Le categorie che vengono premiate sono quelle del miglior film, regista, attore, attrice, attore non protagonista, attrice non protagonista, promessa maschile, promessa femminile, sceneggiatura originale, adattamento, fotografia, montaggio, costumi, musica, scenografia, sonoro, film d’animazione, film straniero, opera prima, cortometraggio, documentario. Vi è anche il Premio César onorario, che viene assegnato a degli attori e/o registi, francesi e non. Il primo, nel 1976, è stato assegnato a Ingrid Bergman e Diana Ross, ad esempio.

Non vengono più assegnate, invece, i premi per categorie che riguardano il miglior film dell’Unione Europea, film pubblicitario, cortometraggio di fiction, cortometraggio documentario, produttore, etc.

I film più noti premiati

Sono diversi i film noti premiati, e tra questi si possono citare il Cyrano de Bergerac, film del 1990, tratto dall’omonima opera di Edmond Rostand, e con Gérard Depardieu ad interpretare il protagonista. Questo film venne nominato per tredici candidature e ne vinse dieci, nelle categorie per miglior film, regia, attore protagonista, attore non protagonista (Jacques Weber), fotografia, scenografia, costumi, montaggio, sonoro, colonna sonora, attrice protagonista (Anne Brochet che interpretava Roxane), promessa maschile (Vincent Pérez nel ruolo di Cristiano) e sceneggiatura.

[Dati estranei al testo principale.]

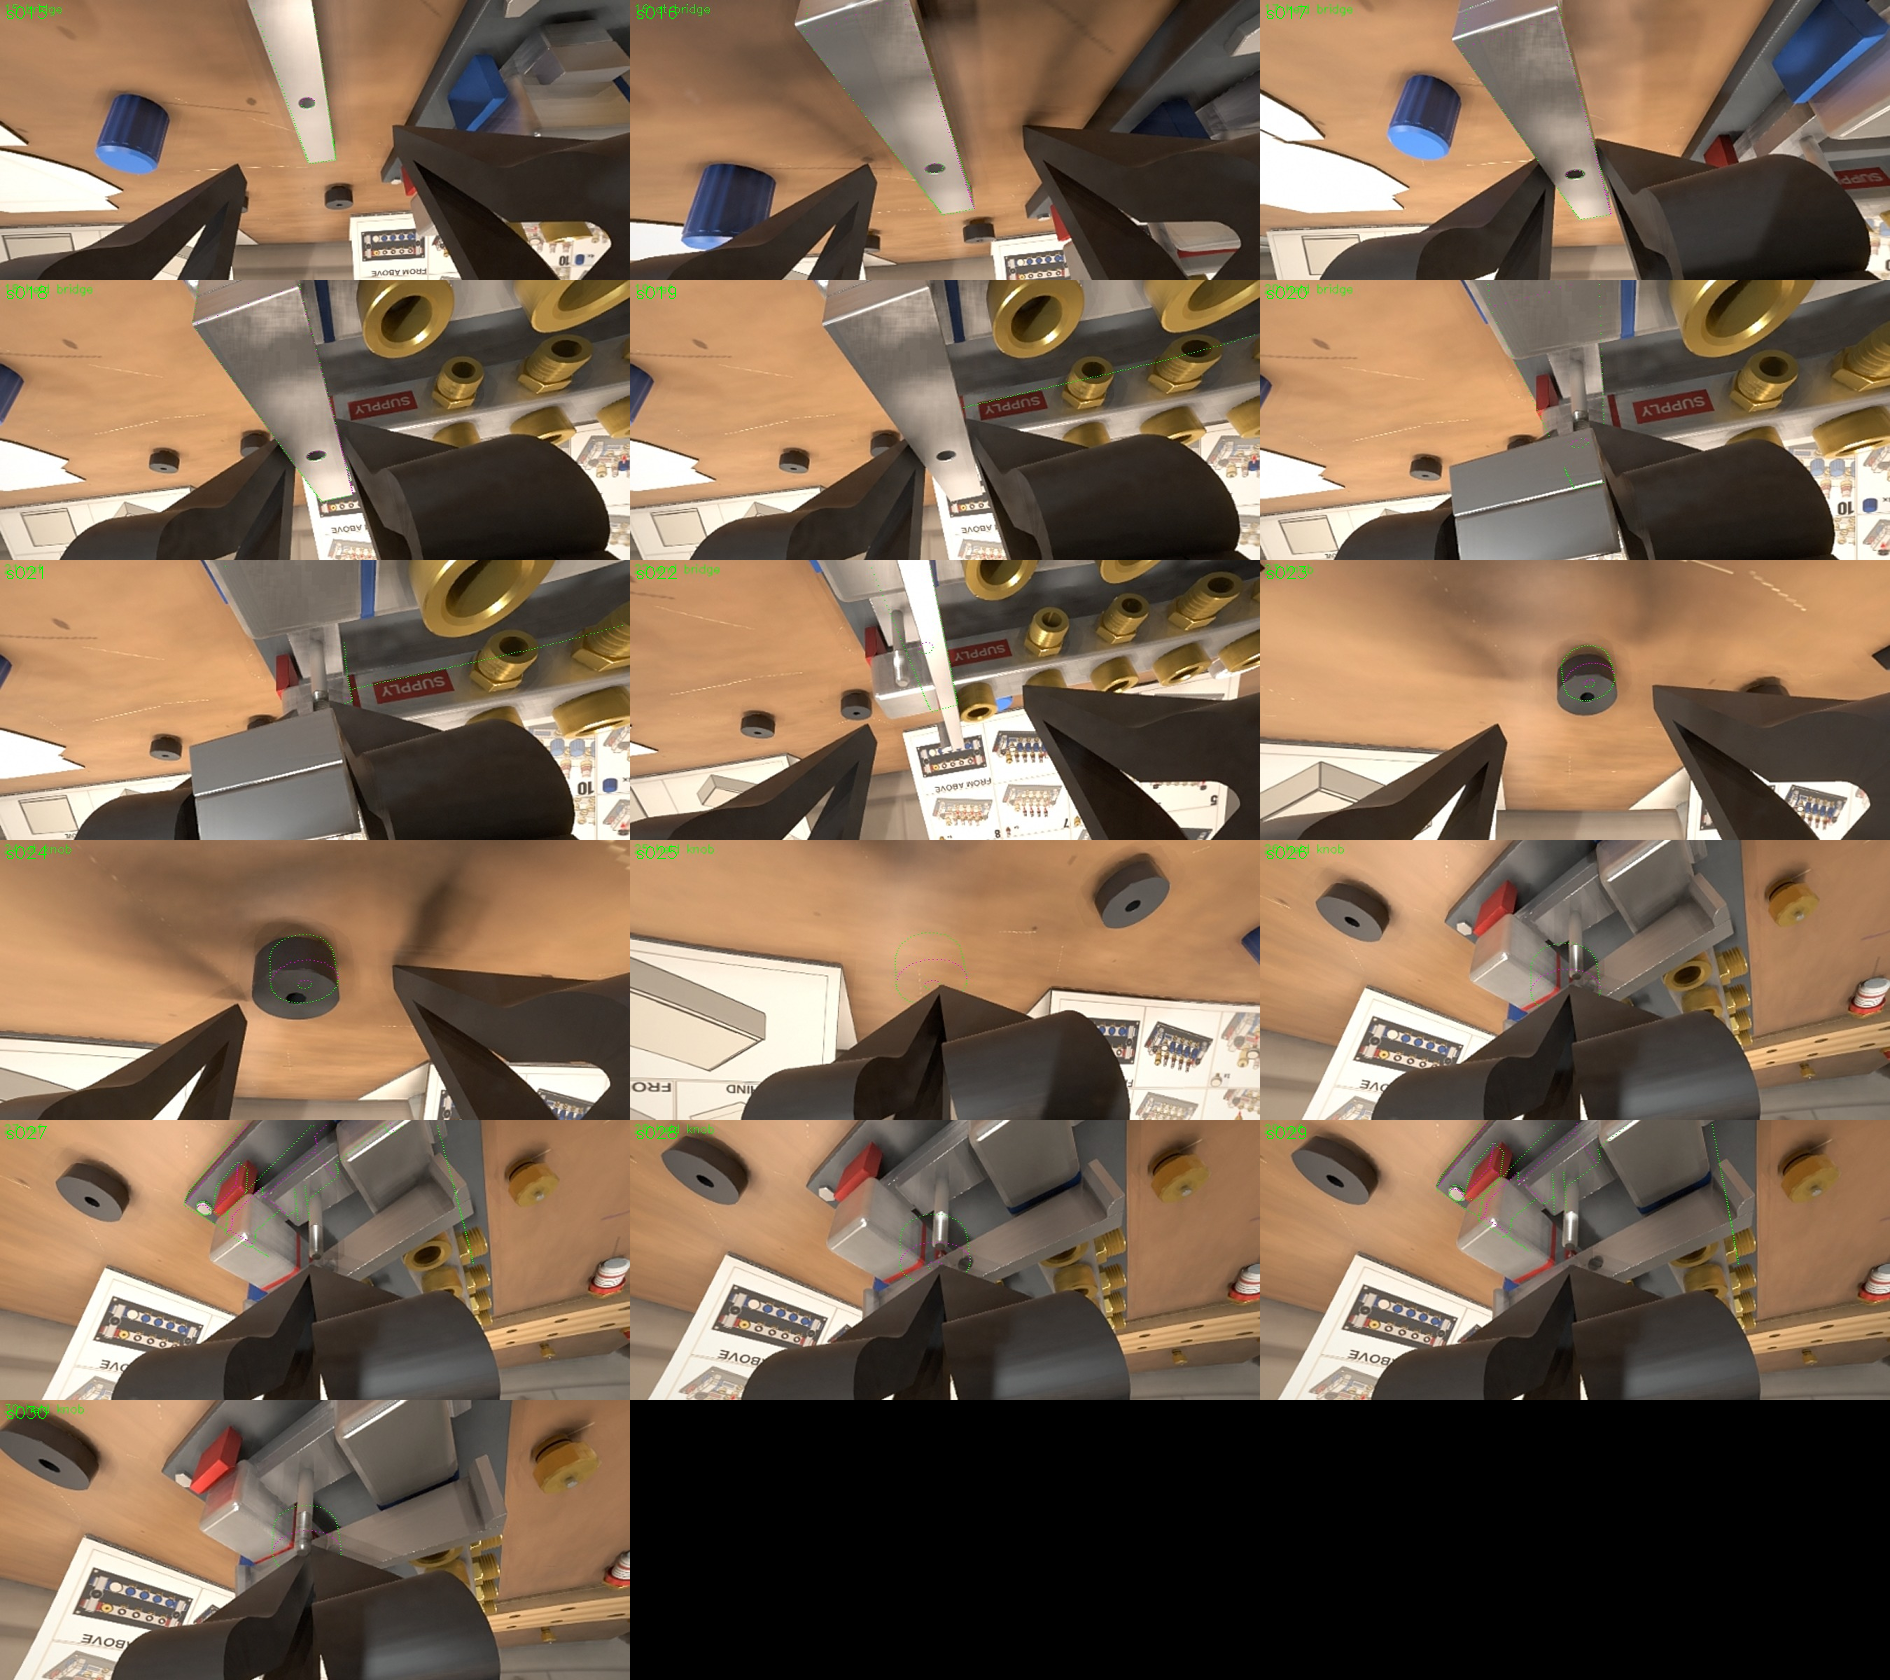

Indimenticabile e tragico è anche Il pianista, film di produzione francese, inglese, tedesca e polacca, diretto da Roman Polanski, tratto dall’autobiografia del pianista ebreo Wladyslaw Szpilman, scampato all’olocausto. I César, a questo film, sono stati assegnati per essere stato il miglior film, regia, attore protagonista (Adrien Brody), fotografia, sonoro, colonna sonora, scenografia, costumi, montaggio e sceneggiatura non originale.

Grazie anche a questo film, il regista che ha ottenuto più César è stato proprio Roman Polanski, che ne ha vinti quattro, seguito da Alain Resnais, Betrand Tavernier, Jacques Audiard, Claude Sautet, Abdellatif Kechiche e Jean-Jacques Annaud, che ne hanno vinti due.

Tra gli attori più premiati, invece, nelle varie categorie, sono stati, finora Isabelle Adjani, Nathalie Baye, Dominique Blanc, Michel Serrault, Mathieu Amalric, André Dussolier, Annie Girardot, Julie Depardieu, Jean Carmet, Jean Rochefort e Jeanne Moreau.

Nel 2019, a vincere il premio come miglior film lo ha vinto L’affido – Una storia di violenza, in cui due genitori, interpretati da Léa Drucker e Denis Ménochet, si contendono l’affido del proprio figlio. L’attrice ha vinto il premio come miglior attrice protagonista, mentre l’attore è stato solo candidato, come migliore attore.